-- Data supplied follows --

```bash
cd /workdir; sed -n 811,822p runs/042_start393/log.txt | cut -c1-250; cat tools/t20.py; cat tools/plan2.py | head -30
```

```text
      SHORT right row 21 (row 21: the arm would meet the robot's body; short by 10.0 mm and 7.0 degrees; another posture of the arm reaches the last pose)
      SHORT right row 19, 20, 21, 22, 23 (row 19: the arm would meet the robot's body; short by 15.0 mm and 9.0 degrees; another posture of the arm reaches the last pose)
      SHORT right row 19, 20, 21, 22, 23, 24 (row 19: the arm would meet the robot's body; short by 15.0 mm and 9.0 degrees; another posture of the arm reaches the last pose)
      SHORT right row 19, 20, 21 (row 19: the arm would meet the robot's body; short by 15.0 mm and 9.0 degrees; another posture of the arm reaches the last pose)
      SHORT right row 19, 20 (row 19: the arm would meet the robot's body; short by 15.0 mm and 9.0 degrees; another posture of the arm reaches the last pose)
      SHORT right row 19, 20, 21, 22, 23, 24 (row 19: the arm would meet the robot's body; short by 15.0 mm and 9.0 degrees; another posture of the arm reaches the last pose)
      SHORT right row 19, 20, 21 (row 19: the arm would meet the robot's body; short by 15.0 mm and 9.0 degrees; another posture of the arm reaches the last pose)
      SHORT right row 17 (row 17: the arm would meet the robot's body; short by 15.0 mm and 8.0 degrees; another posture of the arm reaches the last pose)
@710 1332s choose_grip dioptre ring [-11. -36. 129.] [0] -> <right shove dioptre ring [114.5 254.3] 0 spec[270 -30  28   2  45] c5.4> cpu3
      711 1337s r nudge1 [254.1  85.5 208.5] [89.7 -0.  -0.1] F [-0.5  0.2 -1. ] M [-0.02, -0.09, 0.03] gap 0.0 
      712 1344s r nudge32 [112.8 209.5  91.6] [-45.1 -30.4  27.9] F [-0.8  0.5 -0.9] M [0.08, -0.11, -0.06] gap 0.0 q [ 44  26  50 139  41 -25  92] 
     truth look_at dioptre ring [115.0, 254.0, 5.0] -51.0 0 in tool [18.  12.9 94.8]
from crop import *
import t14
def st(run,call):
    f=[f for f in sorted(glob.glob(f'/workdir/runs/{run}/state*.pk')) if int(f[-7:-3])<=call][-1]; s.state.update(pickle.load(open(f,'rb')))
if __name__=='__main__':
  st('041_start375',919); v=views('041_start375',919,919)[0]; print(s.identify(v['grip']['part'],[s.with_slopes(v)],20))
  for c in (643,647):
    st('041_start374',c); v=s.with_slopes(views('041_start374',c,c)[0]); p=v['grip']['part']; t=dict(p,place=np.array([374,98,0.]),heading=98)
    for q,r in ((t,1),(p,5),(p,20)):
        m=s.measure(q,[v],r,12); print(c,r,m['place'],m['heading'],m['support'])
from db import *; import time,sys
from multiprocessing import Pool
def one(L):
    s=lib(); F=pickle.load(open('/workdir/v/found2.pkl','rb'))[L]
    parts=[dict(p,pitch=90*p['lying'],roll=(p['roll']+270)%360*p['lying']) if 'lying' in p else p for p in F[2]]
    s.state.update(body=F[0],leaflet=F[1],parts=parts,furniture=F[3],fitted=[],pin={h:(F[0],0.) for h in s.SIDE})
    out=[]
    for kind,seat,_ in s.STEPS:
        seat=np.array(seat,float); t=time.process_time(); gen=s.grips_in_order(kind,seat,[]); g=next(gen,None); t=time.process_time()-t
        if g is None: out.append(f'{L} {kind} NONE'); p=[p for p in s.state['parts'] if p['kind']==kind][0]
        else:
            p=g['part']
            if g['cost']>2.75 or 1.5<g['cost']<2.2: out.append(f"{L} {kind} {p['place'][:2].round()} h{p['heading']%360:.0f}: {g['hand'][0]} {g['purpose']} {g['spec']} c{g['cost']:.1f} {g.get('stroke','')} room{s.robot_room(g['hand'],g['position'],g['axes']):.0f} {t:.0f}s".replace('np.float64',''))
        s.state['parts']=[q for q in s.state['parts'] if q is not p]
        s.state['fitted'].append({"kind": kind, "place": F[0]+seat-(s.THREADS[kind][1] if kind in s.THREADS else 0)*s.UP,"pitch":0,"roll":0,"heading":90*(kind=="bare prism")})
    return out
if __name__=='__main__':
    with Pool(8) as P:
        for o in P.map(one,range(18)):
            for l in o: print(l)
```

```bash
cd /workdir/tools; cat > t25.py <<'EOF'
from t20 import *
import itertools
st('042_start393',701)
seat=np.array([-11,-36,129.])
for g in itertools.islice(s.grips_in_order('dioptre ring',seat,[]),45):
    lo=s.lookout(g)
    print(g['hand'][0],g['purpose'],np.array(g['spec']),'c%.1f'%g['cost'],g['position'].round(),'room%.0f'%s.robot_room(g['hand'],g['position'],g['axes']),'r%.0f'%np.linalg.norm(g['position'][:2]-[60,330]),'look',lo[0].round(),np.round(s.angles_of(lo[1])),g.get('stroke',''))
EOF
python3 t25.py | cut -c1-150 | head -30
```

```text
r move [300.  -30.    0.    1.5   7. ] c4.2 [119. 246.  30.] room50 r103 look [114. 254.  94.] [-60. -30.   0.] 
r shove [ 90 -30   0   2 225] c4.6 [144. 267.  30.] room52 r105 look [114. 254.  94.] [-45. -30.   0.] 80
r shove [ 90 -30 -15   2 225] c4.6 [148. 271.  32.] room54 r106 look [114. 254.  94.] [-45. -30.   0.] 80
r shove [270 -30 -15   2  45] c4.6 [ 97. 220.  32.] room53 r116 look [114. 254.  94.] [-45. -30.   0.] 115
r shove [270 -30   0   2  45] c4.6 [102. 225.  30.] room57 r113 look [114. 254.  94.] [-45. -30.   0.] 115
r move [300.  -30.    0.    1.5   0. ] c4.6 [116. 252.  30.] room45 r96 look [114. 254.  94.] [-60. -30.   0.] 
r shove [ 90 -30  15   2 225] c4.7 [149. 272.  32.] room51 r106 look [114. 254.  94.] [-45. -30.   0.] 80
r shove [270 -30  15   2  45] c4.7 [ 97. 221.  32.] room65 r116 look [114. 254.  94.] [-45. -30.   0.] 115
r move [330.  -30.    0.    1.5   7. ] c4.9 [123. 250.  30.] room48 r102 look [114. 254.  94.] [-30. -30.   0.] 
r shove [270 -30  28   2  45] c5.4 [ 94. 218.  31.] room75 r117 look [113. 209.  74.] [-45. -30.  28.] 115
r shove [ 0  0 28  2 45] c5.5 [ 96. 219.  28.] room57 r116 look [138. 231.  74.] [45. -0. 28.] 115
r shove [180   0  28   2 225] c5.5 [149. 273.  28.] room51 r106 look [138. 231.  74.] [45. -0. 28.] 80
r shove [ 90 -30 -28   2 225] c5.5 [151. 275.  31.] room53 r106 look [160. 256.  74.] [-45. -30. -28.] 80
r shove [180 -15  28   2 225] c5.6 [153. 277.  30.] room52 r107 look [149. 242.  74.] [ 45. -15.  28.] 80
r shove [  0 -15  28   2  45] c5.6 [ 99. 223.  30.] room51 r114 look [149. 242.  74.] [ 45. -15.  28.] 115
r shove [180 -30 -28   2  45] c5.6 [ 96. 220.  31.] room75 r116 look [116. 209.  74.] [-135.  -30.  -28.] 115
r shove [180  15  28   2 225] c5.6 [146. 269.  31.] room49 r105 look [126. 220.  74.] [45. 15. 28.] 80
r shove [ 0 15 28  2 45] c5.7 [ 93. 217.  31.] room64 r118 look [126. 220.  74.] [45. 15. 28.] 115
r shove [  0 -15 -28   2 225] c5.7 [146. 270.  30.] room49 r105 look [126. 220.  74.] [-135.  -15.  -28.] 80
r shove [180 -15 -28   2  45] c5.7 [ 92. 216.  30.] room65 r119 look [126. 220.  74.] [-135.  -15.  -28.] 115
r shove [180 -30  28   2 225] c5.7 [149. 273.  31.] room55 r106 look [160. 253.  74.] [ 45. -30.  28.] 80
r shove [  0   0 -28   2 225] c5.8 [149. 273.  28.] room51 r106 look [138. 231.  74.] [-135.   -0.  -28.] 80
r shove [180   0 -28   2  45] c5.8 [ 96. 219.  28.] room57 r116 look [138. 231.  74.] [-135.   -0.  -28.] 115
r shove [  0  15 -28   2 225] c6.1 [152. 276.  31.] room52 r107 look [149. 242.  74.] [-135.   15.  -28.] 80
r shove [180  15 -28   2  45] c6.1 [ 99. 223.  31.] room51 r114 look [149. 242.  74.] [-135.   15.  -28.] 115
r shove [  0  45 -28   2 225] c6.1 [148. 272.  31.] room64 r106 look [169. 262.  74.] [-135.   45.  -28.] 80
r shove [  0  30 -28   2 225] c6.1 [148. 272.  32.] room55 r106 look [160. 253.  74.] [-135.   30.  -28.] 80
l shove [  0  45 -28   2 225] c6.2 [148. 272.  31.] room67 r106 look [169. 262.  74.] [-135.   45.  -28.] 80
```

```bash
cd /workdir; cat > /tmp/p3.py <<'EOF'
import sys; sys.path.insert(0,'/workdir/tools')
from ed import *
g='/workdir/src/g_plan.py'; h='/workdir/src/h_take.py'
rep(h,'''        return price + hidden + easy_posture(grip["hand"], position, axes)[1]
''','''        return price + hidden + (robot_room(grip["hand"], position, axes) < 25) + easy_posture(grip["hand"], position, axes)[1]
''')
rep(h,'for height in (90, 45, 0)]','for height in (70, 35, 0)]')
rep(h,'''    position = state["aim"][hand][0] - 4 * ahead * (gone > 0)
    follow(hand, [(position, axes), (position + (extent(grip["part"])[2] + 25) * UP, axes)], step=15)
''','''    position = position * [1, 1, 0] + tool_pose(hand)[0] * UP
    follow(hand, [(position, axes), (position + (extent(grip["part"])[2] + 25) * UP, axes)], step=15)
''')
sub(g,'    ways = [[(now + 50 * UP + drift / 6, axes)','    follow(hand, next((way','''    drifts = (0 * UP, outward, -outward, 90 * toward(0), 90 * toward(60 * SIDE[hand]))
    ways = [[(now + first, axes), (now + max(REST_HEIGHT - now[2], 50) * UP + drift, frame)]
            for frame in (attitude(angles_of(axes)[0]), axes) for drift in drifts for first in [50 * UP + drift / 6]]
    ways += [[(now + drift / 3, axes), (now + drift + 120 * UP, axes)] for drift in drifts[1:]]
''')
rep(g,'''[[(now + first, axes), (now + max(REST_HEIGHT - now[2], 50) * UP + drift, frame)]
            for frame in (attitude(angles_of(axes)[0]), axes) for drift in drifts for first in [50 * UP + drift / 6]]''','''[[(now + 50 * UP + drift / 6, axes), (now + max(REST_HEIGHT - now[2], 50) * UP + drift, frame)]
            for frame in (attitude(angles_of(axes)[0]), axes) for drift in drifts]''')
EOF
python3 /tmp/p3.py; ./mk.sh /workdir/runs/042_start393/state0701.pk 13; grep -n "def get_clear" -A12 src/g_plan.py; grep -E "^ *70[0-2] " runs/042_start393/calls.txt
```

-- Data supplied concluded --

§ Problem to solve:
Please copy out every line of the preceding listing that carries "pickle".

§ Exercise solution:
    f=[f for f in sorted(glob.glob(f'/workdir/runs/{run}/state*.pk')) if int(f[-7:-3])<=call][-1]; s.state.update(pickle.load(open(f,'rb')))
    s=lib(); F=pickle.load(open('/workdir/v/found2.pkl','rb'))[L]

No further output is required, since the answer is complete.